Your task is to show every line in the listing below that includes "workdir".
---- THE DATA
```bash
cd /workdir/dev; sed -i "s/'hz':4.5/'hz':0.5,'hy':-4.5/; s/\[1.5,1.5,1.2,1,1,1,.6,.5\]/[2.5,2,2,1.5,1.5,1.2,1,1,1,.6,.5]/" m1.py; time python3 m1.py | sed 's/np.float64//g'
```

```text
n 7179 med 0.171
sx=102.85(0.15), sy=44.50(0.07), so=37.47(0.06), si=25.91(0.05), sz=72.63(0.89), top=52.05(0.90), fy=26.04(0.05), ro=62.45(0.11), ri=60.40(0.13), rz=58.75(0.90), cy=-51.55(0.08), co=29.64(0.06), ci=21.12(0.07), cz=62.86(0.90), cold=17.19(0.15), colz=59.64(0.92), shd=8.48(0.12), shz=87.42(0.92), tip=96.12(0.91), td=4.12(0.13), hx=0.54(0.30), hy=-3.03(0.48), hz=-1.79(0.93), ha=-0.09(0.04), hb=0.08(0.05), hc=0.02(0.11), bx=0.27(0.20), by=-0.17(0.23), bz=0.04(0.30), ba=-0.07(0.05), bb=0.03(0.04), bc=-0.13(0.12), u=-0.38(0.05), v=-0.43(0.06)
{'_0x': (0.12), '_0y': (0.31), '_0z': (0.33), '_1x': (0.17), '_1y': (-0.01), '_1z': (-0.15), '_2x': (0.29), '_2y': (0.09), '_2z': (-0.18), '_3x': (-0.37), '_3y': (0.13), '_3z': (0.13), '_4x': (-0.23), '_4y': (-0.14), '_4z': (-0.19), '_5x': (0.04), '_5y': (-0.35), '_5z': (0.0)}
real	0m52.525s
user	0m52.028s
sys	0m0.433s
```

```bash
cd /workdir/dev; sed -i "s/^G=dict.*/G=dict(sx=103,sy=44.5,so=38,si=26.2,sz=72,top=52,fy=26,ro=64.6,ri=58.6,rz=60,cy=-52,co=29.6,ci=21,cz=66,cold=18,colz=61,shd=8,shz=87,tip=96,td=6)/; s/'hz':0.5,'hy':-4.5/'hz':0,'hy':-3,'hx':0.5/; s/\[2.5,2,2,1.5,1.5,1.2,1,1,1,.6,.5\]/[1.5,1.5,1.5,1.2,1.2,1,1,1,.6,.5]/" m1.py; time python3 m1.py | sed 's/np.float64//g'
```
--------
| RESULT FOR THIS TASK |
cd /workdir/dev; sed -i "s/'hz':4.5/'hz':0.5,'hy':-4.5/; s/\[1.5,1.5,1.2,1,1,1,.6,.5\]/[2.5,2,2,1.5,1.5,1.2,1,1,1,.6,.5]/" m1.py; time python3 m1.py | sed 's/np.float64//g'
cd /workdir/dev; sed -i "s/^G=dict.*/G=dict(sx=103,sy=44.5,so=38,si=26.2,sz=72,top=52,fy=26,ro=64.6,ri=58.6,rz=60,cy=-52,co=29.6,ci=21,cz=66,cold=18,colz=61,shd=8,shz=87,tip=96,td=6)/; s/'hz':0.5,'hy':-4.5/'hz':0,'hy':-3,'hx':0.5/; s/\[2.5,2,2,1.5,1.5,1.2,1,1,1,.6,.5\]/[1.5,1.5,1.5,1.2,1.2,1,1,1,.6,.5]/" m1.py; time python3 m1.py | sed 's/np.float64//g'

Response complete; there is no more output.